Attorney General Jepsen delves into the relationship between Ranbaxy and AstraZeneca, noting at one point in his comments that “[b]y the first quarter of 2012, Ranbaxy was formulating finished Nexium capsules for purchase by AstraZeneca and booking substantial sales revenue.”  That almost sounds to us like commercial marketing.  And under the statute (FDC Act § 505(j)(5)(b)(iv)(I)), commercial marketing triggering 180-day exclusivity includes “commercial marketing of the listed drug” by a first applicant.  An FDA regulation (21 C.F.R. § 314.107(c)(4)) states that “commercial marketing commences with the first date of introduction or delivery for introduction into interstate commerce outside the control of the manufacturer of a drug product, except for investigational use under part 312 of this chapter, but does not include transfer of the drug product for reasons other than sale within the control of the manufacturer or application holder.”  Hmmmm . . . . .

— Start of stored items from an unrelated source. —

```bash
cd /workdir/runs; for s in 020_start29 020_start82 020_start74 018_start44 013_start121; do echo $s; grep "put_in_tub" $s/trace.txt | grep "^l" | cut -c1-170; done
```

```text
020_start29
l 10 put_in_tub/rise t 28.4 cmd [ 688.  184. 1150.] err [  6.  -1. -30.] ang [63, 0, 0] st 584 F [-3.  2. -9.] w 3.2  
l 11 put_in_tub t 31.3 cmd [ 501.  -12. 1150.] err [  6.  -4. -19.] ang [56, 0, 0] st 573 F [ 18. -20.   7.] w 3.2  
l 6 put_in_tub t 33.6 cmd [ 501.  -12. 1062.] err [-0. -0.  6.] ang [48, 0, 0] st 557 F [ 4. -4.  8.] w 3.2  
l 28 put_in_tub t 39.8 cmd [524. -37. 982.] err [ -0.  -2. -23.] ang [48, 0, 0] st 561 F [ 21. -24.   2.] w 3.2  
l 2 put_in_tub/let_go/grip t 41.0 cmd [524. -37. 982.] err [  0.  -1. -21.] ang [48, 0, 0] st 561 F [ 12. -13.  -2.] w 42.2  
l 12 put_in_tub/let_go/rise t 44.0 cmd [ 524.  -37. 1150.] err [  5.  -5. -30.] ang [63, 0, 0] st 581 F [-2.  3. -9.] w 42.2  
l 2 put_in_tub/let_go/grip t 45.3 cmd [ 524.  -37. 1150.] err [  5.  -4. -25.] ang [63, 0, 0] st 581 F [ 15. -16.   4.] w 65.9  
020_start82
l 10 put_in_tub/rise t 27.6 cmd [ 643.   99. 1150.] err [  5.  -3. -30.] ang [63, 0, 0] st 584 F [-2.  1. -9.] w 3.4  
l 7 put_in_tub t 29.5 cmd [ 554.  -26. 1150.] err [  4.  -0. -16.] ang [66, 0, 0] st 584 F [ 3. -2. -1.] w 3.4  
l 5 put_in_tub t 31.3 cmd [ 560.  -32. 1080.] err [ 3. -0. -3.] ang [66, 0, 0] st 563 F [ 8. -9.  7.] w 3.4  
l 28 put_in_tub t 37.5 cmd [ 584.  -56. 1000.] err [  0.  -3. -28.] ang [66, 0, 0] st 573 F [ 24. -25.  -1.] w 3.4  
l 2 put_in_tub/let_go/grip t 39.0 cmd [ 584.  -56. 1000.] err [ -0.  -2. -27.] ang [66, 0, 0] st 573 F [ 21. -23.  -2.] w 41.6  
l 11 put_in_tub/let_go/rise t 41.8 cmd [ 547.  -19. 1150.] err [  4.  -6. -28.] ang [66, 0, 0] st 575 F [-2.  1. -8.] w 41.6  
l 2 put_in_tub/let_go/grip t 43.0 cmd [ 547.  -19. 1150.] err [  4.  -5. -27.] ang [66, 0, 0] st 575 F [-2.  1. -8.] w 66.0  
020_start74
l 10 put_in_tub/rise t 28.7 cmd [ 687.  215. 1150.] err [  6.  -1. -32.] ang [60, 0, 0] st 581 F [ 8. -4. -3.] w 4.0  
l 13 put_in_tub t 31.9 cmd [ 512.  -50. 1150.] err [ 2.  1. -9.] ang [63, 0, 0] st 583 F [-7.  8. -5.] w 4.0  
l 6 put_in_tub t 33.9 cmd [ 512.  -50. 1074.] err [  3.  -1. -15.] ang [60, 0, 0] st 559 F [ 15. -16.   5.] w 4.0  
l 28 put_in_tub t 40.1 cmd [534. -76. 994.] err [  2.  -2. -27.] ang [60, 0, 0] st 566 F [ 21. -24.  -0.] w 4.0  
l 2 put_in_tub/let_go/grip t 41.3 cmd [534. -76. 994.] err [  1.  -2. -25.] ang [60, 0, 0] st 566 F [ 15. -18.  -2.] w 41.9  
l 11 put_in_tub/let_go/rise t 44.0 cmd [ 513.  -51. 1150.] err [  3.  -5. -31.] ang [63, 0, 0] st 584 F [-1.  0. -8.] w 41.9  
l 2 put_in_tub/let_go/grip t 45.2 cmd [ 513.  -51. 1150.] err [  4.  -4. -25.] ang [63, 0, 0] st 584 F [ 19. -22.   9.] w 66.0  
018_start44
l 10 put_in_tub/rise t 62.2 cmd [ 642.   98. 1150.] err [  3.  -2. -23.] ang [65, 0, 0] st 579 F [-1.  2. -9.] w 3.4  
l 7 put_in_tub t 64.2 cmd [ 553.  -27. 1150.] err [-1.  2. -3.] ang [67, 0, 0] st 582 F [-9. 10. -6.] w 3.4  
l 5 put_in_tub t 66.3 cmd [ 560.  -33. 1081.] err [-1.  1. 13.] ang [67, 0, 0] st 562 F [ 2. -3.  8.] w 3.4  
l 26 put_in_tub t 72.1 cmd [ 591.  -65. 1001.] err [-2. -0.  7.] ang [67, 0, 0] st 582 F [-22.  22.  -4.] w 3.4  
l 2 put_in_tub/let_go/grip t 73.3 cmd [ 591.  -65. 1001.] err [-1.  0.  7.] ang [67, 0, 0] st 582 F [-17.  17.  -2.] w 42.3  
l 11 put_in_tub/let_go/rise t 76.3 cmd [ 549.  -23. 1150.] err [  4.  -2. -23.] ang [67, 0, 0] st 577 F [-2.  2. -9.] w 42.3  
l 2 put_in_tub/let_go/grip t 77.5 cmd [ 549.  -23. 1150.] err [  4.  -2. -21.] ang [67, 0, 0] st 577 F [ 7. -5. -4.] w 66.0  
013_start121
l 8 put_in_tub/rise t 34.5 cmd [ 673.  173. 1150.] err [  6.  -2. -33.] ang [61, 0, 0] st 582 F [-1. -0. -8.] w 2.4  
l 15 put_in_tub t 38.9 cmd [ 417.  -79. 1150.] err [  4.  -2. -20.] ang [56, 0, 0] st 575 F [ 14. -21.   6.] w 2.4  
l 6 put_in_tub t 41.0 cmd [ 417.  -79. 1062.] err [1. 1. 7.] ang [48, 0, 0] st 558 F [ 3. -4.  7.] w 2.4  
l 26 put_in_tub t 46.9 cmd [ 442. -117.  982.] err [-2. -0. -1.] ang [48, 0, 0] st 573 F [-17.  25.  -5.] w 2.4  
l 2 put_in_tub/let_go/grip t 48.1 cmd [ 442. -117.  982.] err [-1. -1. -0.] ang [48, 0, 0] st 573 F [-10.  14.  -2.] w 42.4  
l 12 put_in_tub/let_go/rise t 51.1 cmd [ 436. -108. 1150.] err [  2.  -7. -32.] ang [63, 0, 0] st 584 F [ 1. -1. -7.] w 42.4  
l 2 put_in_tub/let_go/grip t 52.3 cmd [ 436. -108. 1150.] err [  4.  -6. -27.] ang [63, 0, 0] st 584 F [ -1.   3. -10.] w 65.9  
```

This is not the first time Connecticut has put Ranbaxy in its crosshair.  In May 2013, Connecticut announced that it joined with other states and the federal government in a settlement agreement to resolve civil and criminal allegations that Ranbaxy introduced adulterated drugs into interstate commerce and, as a result, false or fraudulent claims were submitted to state Medicaid programs, including Connecticut’s Medicaid program.